No le vio la gracia.
En su cara pálida se posaba una alarmante expresión de angustia.
Aun así, resultaba jodidamente atractivo.
—Leonardo, tranquilo.
—¿Cómo voy a estar tranquilo?
—Que me encuentro bien.
Tomé distancia con intención de mostrar que me valía por mí misma. El vaivén no desaparecía, pero sabía lidiar con ello. Era como cuando me pasaba con los cubatas.
—Además —Le resté importancia—, no ha sido para tanto.
—Te has estampado contra mi coche. —Lo señaló.
Tenía parte del cristal roto y el capó algo hundido.
—Menuda avería. —Se me ocurrió—: Eustaquio te prestará su moto.
—¡Eso me da igual! —Se cubrió la boca y la nariz con ambas manos en un gesto de ansiedad—. Que casi te mato.
—Exagerado. Si conduces todo lento.
Apretó la mandíbula, sus ojos vidriosos se toparon con los míos y, tiró de mí...
—Ven.
...para abrazarme. Me estrujó con tanto ímpetu, que me obligó a interrumpir el emotivo momento:
—No me achuches que puede que sí que tenga algo roto.
Me liberó de inmediato.
—¡A urgencias! ¡Vamos!
Trató de llevarme al coche —ir en el hostiado vehículo sería más rápido que esperar a que nos recogiese una ambulancia allí—, pero mis pies se anclaron al suelo.
—Antes tengo algo que decirte.
—¿Ahora?
—Sí.
Sin hacer a propósito, creé una pausa intrigante al entretenerme rascándome la sien. Me picaba mucho, y con razón. Un diminuto trozo de cristal se me había clavado en la piel.
Me lo arranqué y surgió una gota de sangre.
—Oh. —Leonardo tragó saliva—. ¡Al hospital!
—Leo, no seas pesado.
—Es que...
—¡Calla!
Tenía algo que confesar.
Él me prestó la atención que solicitaba y entonces me quedé paralizada.

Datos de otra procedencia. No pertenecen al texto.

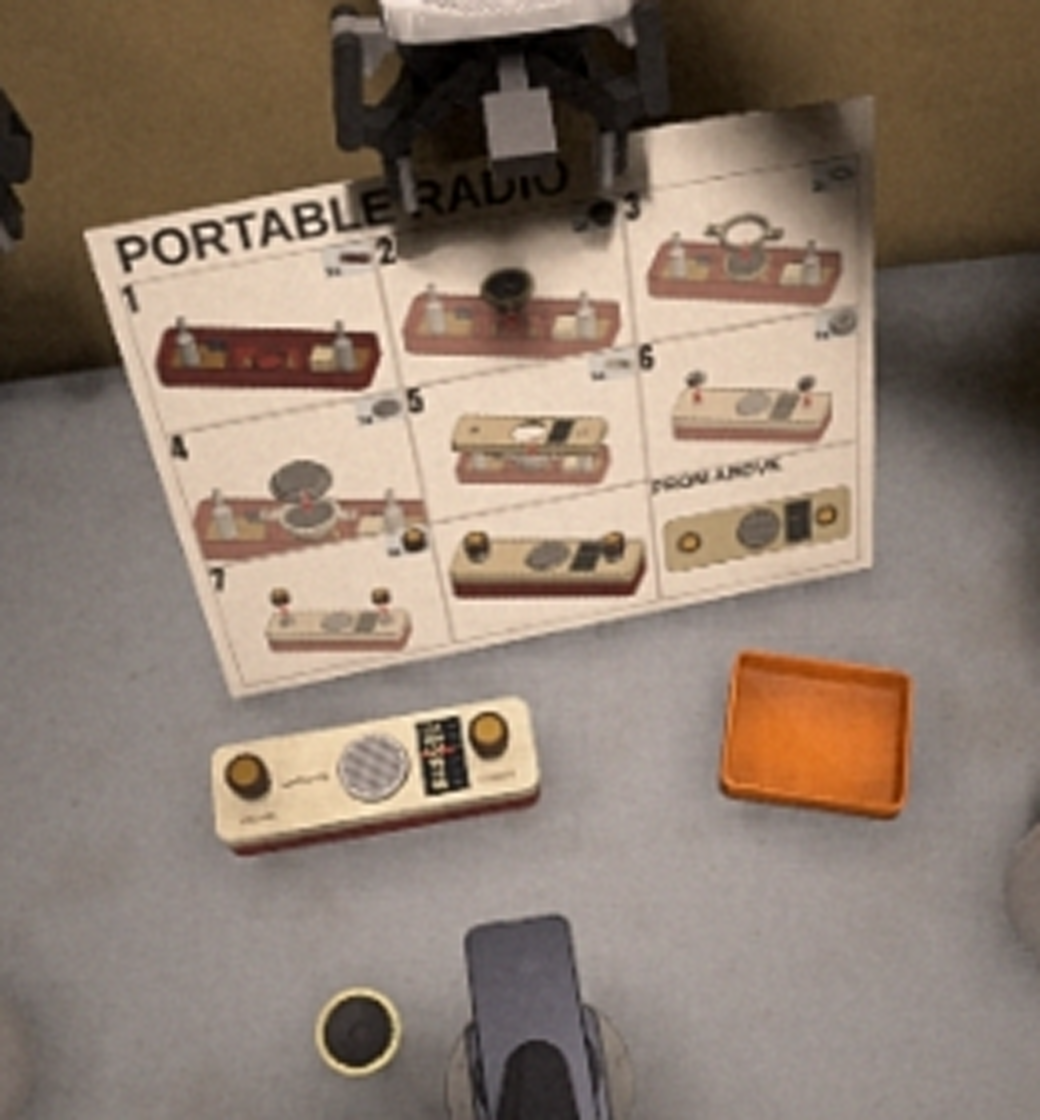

A la hora de abrir mi corazón, no era tan valiente.
—Bueno, ¿estás listo, no?
—No. Contigo nunca.
—Haces bien. —Avisé—: No es ninguna tontería.
—Lo había deducido.
—¿Sí?
Pese al consejo de Tom de ir al grano, nos estábamos yendo por las ramas.
—Claro. Has detenido un coche con la cabeza. Imagino que será por algo serio.
—Ah. —Asentí con vehemencia.
Entonces bajé la vista avergonzada y mascullé:
—Pues... La cosa es que...
—O te das vida o retomamos la charla en el hospital.
—¡Ya! ¡Va! —Disparé—: Bueno, digamos que quiero dejar de llamarte «tronco».
No captó la indirecta.
—¿Y te has plantado en medio de la carretera como un cervatillo rabioso por un mote?
«Joder. Qué complicado es esto» era la primera vez que confesaba unos sentimientos tan profundos y se notaba.
Continué:
—Leonardo, sabes que algunas personas paran aviones para declararse a quienes quieren, ¿no?
Abrió la boca, pero guardó silencio.
—Pues yo quería ser más original. Por eso he parado un coche.
Al fin parecía pillarlo.
Aunque no decía nada.
Recorté la distancia y enlacé nuestras manos.
—Seguramente la esté cagando, pero necesitaba decirte lo siguiente a la cara. —Ya no había vuelta atrás—. Leonardo, yo creo... Tengo bastante claro... Es muy probable... Que... Bueno...
—Tronca —cortó—, lo tuyo nunca han sido las palabras.
Di un respingo.
—¿Perdón?
Sonrió pícaro, sus hoyuelos se manifestaron y presencié cómo se desplazaban al compás al responder:
—Que yo también a ti, Maria.
Dudé:
—¿Cómo sé que hablamos de lo mismo?
Me lo demostró.
Me agarró de la cintura y pegó su torso al mío. Mi pecho se sacudía con cada latido, lo que no sabía era si se trataba de mi ritmo cardíaco o del suyo. Puede que se hubiesen sincronizado.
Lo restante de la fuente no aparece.